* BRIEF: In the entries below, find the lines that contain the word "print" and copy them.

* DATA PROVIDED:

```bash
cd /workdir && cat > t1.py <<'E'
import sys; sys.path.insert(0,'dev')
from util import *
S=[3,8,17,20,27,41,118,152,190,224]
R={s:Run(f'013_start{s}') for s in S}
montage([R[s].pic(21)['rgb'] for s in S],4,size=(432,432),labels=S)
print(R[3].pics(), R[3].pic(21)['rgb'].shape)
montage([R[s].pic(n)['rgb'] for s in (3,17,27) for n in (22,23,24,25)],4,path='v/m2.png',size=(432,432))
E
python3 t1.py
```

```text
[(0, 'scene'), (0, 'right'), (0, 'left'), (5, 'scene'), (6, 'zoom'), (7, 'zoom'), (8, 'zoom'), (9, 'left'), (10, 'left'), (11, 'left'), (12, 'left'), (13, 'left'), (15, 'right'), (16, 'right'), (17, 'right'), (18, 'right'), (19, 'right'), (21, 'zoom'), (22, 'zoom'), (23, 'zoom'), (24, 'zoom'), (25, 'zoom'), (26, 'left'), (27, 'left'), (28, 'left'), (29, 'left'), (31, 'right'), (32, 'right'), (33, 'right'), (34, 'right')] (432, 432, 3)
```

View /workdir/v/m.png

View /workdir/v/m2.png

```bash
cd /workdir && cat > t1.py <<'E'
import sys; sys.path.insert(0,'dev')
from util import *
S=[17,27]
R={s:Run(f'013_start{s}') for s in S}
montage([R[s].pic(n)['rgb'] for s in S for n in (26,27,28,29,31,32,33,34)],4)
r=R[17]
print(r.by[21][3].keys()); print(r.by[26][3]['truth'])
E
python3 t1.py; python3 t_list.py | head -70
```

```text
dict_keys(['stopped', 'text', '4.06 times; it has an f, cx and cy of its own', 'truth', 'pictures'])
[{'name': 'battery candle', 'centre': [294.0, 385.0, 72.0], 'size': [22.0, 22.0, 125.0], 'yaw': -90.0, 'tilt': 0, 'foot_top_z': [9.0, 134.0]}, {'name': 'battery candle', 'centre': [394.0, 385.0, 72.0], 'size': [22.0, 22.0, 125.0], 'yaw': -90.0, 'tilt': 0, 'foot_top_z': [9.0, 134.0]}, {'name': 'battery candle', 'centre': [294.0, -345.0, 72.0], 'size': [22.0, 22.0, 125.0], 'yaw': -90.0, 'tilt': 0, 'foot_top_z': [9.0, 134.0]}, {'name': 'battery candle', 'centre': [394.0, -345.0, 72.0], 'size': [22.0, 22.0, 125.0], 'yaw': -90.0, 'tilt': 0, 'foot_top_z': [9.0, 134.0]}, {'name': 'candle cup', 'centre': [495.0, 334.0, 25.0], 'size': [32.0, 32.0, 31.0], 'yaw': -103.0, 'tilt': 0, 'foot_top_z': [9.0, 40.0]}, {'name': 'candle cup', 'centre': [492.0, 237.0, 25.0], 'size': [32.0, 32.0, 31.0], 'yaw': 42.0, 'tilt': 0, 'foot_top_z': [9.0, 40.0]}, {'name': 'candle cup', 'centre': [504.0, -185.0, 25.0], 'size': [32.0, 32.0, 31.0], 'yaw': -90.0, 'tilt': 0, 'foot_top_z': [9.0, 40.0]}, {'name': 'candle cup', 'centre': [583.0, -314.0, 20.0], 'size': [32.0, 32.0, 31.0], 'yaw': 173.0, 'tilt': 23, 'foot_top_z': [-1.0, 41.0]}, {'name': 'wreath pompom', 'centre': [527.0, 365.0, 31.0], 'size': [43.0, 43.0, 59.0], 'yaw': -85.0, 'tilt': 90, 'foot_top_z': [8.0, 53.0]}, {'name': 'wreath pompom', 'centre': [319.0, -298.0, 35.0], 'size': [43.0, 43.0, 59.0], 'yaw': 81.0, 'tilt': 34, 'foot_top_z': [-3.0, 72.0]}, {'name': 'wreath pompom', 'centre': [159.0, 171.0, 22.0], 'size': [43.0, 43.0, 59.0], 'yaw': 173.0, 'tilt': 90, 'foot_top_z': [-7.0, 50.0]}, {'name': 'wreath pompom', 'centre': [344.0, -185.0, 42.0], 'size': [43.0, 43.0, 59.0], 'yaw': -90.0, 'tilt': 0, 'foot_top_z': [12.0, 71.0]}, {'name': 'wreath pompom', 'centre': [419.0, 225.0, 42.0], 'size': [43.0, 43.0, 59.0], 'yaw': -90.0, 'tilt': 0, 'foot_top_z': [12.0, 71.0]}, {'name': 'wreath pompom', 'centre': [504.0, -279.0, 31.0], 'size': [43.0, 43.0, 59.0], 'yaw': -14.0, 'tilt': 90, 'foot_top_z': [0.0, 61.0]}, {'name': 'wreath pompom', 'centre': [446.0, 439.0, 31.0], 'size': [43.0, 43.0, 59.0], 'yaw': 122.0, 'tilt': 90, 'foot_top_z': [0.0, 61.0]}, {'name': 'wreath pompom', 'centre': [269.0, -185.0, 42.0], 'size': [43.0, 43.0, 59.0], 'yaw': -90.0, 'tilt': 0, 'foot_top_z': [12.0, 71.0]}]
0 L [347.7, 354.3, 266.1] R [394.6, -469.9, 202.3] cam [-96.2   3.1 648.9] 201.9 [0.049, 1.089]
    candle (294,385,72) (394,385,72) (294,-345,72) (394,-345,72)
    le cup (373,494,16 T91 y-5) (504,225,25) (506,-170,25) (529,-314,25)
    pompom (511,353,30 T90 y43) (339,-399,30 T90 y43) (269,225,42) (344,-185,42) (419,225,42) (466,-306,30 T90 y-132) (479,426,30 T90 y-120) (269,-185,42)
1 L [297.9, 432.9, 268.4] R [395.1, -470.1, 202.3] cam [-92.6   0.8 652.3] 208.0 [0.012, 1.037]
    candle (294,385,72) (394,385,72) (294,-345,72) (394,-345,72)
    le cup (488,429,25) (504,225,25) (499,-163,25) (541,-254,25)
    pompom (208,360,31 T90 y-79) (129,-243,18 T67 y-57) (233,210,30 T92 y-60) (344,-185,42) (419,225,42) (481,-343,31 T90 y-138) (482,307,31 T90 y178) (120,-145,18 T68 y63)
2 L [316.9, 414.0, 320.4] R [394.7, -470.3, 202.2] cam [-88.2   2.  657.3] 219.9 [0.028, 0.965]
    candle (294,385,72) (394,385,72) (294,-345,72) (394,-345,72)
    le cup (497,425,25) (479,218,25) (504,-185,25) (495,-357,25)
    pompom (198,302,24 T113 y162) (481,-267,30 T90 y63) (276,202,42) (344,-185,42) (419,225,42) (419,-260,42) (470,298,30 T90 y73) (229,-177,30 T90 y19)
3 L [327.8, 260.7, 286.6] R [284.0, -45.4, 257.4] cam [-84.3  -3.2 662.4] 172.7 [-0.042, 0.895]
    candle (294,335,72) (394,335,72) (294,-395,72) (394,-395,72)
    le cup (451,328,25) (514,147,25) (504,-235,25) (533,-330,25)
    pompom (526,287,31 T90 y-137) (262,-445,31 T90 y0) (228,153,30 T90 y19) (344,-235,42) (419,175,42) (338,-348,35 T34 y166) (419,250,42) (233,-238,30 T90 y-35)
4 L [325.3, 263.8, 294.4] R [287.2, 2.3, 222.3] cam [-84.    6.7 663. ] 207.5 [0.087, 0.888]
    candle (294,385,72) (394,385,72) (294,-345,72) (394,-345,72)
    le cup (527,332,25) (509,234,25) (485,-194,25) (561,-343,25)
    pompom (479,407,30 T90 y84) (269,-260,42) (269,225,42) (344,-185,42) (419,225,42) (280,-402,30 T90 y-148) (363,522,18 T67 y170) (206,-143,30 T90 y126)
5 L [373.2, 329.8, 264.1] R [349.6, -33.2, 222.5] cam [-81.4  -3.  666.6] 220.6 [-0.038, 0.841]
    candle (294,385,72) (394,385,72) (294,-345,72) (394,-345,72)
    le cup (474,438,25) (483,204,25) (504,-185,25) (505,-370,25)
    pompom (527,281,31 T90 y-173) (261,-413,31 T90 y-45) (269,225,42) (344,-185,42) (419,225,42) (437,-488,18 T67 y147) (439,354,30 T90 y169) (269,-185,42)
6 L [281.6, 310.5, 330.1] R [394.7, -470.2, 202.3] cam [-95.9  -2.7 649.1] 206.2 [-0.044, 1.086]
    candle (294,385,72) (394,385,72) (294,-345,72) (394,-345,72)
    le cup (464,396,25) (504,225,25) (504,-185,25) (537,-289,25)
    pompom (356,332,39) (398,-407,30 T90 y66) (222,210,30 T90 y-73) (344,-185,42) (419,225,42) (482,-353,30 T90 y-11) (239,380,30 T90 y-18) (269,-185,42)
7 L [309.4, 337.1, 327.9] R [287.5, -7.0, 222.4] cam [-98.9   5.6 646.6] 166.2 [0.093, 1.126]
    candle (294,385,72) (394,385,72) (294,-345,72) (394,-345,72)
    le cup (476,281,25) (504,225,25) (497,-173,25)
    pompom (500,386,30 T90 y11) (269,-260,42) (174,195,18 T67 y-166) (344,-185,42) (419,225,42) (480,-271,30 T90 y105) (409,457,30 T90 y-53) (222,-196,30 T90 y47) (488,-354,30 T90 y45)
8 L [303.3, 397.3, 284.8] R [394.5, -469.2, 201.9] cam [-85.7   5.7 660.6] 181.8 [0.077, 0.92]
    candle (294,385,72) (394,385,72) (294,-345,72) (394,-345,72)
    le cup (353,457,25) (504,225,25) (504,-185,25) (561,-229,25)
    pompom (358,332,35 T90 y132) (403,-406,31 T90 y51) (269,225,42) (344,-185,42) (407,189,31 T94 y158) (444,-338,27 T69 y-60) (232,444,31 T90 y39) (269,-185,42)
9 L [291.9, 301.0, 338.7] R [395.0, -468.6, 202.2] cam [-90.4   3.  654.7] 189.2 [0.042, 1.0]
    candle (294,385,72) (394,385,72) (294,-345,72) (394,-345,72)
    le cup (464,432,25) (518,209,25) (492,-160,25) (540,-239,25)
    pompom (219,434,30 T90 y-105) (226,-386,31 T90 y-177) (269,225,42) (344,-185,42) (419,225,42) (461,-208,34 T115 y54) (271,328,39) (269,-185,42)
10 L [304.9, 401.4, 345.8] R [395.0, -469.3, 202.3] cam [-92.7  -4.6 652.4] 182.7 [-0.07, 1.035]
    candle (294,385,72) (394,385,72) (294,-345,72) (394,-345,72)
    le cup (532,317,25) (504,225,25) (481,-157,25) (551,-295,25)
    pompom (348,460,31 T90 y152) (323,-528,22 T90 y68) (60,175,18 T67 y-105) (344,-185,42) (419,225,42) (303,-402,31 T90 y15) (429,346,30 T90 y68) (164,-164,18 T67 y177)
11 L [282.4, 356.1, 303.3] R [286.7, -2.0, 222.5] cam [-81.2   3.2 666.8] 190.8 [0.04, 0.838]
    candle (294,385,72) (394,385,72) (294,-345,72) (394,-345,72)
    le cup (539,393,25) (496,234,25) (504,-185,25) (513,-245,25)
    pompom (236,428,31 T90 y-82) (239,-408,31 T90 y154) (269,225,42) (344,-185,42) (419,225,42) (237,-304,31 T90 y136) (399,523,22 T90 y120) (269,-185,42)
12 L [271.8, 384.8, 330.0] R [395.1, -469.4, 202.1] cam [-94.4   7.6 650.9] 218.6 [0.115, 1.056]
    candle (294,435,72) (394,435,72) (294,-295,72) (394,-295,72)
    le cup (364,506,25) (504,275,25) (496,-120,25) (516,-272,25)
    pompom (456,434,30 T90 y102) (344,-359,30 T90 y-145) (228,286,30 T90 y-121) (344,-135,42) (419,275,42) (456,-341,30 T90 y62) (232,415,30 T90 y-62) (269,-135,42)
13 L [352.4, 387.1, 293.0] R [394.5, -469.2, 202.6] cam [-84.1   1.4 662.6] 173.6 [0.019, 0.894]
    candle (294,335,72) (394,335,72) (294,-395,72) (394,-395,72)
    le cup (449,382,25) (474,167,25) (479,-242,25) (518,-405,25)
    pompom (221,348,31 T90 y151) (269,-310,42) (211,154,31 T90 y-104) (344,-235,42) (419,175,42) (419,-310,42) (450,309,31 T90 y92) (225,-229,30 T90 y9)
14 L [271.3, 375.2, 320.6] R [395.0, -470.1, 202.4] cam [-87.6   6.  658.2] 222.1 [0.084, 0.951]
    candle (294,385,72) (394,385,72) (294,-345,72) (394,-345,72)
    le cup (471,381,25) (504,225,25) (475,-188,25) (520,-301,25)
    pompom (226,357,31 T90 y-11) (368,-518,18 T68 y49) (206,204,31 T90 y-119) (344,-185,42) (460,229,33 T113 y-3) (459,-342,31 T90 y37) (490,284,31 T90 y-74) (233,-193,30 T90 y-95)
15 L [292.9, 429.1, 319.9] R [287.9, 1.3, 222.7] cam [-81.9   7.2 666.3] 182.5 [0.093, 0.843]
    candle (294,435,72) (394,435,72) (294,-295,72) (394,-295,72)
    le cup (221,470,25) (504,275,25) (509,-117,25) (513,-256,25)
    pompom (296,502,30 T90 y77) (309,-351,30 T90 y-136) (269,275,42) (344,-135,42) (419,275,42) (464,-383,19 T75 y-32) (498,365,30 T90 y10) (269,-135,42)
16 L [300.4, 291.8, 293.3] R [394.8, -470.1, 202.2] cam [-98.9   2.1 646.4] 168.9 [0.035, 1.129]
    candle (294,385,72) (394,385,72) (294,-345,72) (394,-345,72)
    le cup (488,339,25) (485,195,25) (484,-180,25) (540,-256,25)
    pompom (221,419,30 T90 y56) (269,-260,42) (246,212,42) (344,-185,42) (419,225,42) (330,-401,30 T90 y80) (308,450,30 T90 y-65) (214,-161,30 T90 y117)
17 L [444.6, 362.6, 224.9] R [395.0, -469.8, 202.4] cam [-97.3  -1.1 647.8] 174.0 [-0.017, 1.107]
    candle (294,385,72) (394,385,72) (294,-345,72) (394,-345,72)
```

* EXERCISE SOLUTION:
print(R[3].pics(), R[3].pic(21)['rgb'].shape)
print(r.by[21][3].keys()); print(r.by[26][3]['truth'])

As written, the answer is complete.